Hi @jorge10rod44, thanks for your post. This question/drill is designed to help you learn formal logic and how to construct an argument from a given premise.
The given premise here is that all Zs are not Cs (Z ==> not C). The contrapositive of this premise is that all Cs are not Zs (C ==> not Z)
The conclusion is "some things that are not Zs are As" (not Z-some-A). "Some" statements are not reversible, but can be flipped. So if not Z-some-A, then you can also say A-some-not Z.

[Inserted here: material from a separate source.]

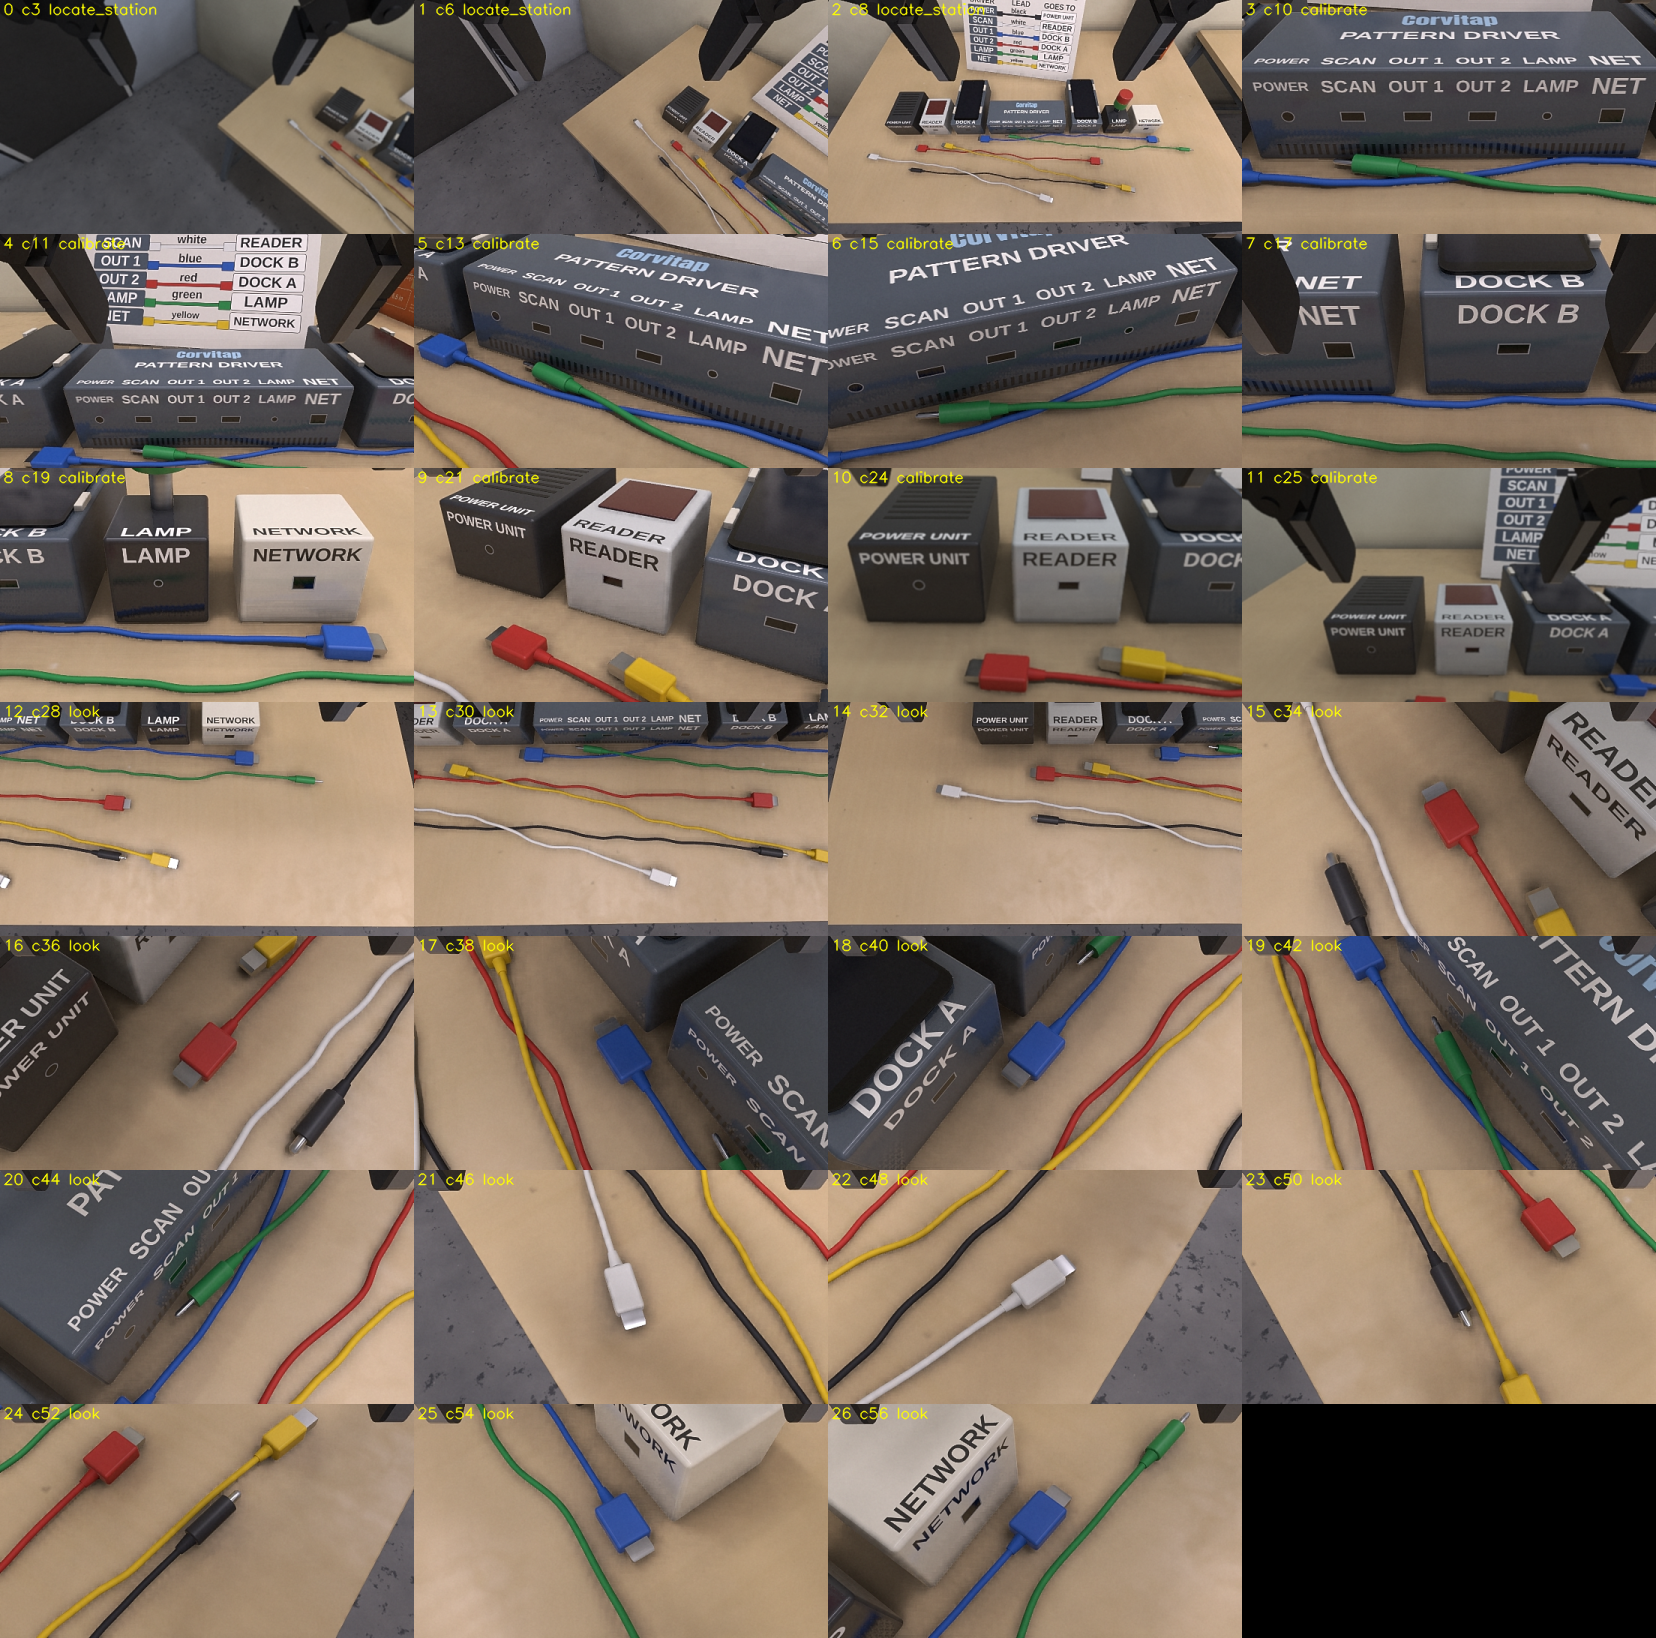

We need to plug in the missing premise.
Answer choice (B) does this. If you add the premise: A-some-C, then you can say: A-some-C==>not Z, which reduces to A-some-not Z, which can be flipped as not Z-some-A.
Hope this helps!
LamontDecember 23, 2021
Aloha, Mehran. My question does this rule apply to all quantifier-type premises? From what I'm understanding from the previous discussion, it seems like all qauntifier premises may be flipped but not negated. Unless the original premise stated that way (A-some-not Z should be flipped to not-Z some A) right?The answer I originally selected I realized should have been flipped not reverse and negated.
jakennedyJanuary 19, 2022
Hi @Lamont,
This applies to all “some” statements, but you cannot reverse a most statement. However, you can turn a "most" statement into a “some” statement and reverse that.